It all started because of Commodore, indeed. When I was around 7, my uncle Jasiek (RIP) bought Commodore C16, equipped with datasette (of course!) I instantly fell in love with that toy, but because I couldn't have it, I've nicked all his Bajtek magazines (polish equivalent of Byte Magazine) instead – I could hardly read but somehow code seem to look nice to me. Few years later my dad brought my very own Commodore C64 breadbox from Germany (actually, I still need to ask where did he get it from) – I've had played games for a few months but I quickly got bored with them. I felt it deeply in my gut – I needed to code.
I begged my father for weeks till he got me 1541-II disk drive; it costed something about 1,990,000 zł those days (yes, it was nearly 2 million polish zlotys!) I was in heaven – started swapping 5,25" disks with stangers on pirates' local markets, getting more stuff. It occasionally happened that a disk would contain a demo. Woah! Certainly that was far more interesting than some lousy shoot 'em ups. Also, I've bought absolutely every issue of C&A (Commodore & Amiga – hi Jetboy) and Kebab magazine (hi and thanks to Polonus and Silver Dream) – these were the best titles on the market – and I've learnt how to program in Basic 2.0.
Few years later (I was about 13 then) I started exploring MOS 6502 and the whole world of assembler.

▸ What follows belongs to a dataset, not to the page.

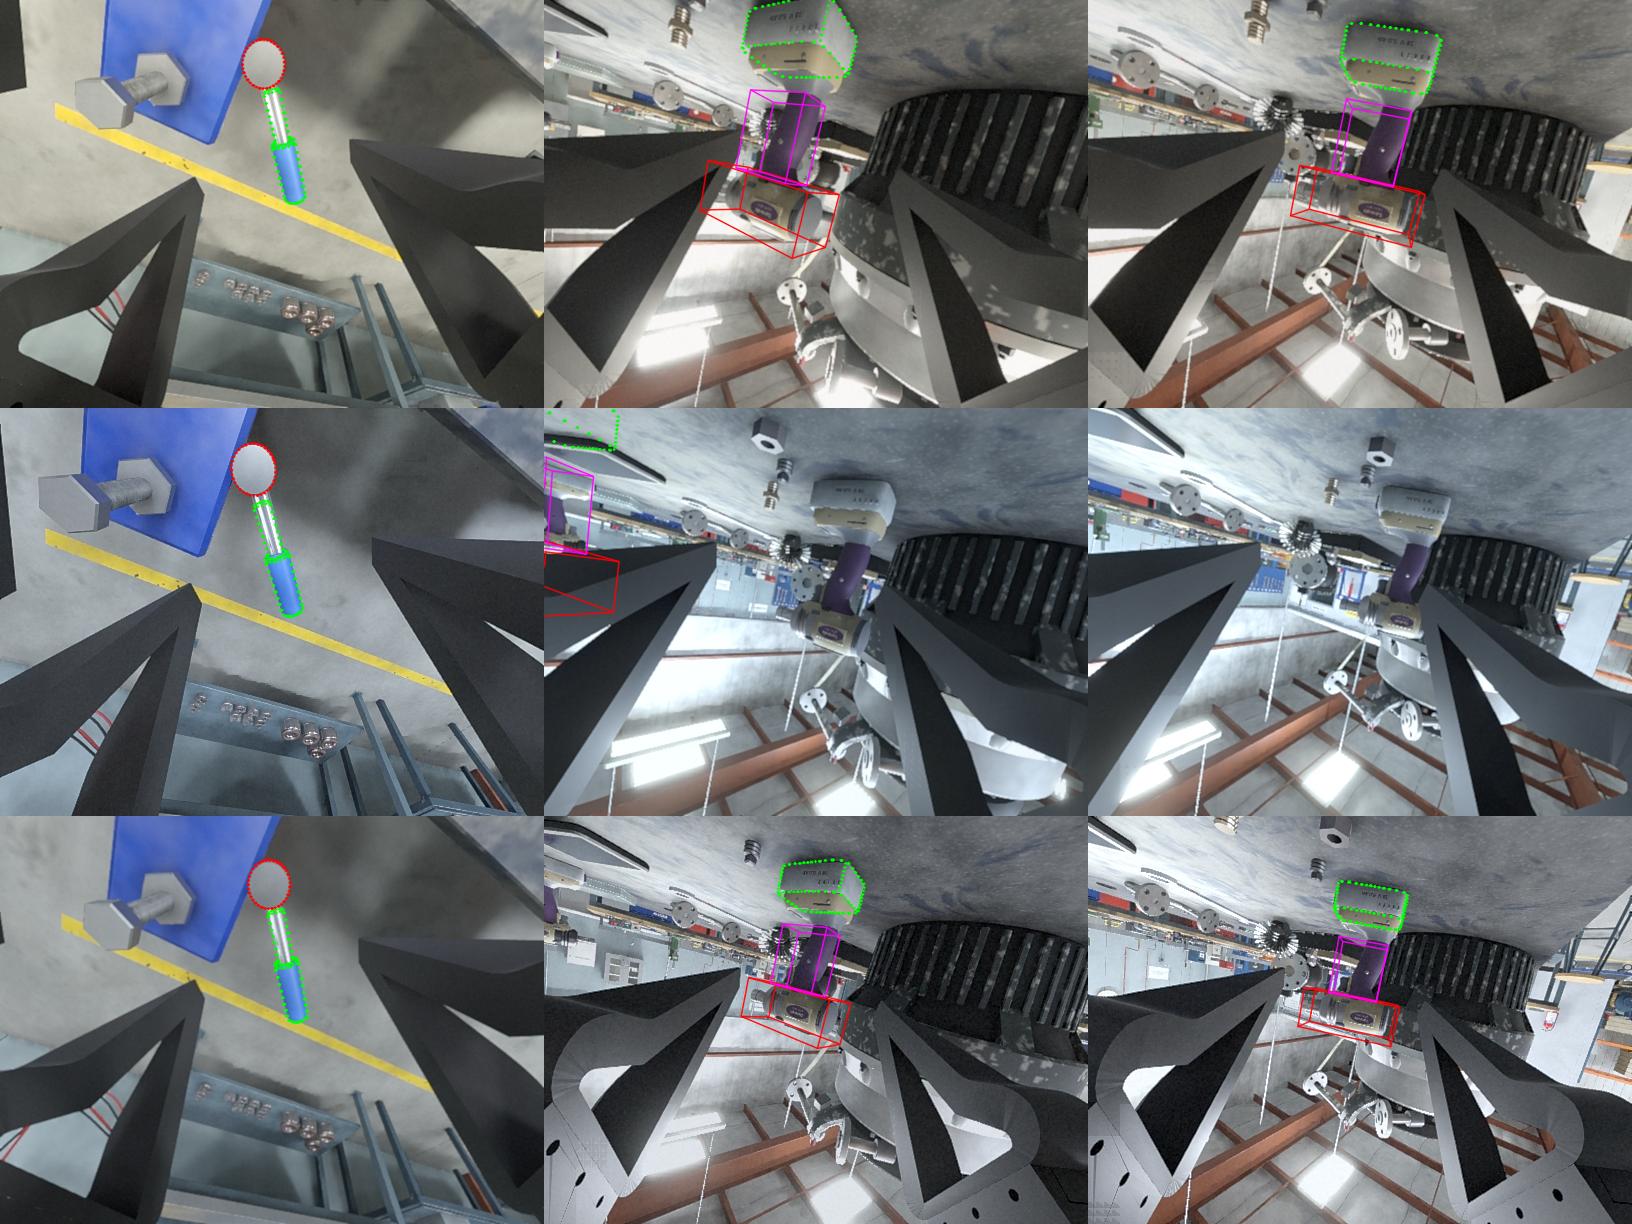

I found about demoscene, called myself Digger and founded my own group called Atlantic and went to some crazy booze copy/demo parties to win/lose some demo competitions. I was also shown how to use tracker and write SID 6581 music (thanks Ivanhoe) for the first time. Exciting times they were, we've hardly slept for 3 days!
Riding The Hislope!
After warm welcome of HiSlope during FOTB 2010, it's time for the follow up.
Technologies change so ridiculously fast there's no time to become an expert anymore. So many opensource libs and API cloud services around, so little time to explore them.
Time to forget about digging through megabytes of docs and spending countless hours on tweaking to get stuff working. HiSlope is there to help examine and utilise emerging video processing techniques. Add couple lines of code and pull your creativity out to the world.
Be prepared for more motion and blob detection; face tracking, recognition and manipulation; real-time video processing and enhancement -- with a magic touch of PixelBender and some help from rising up AS3 AR frameworks.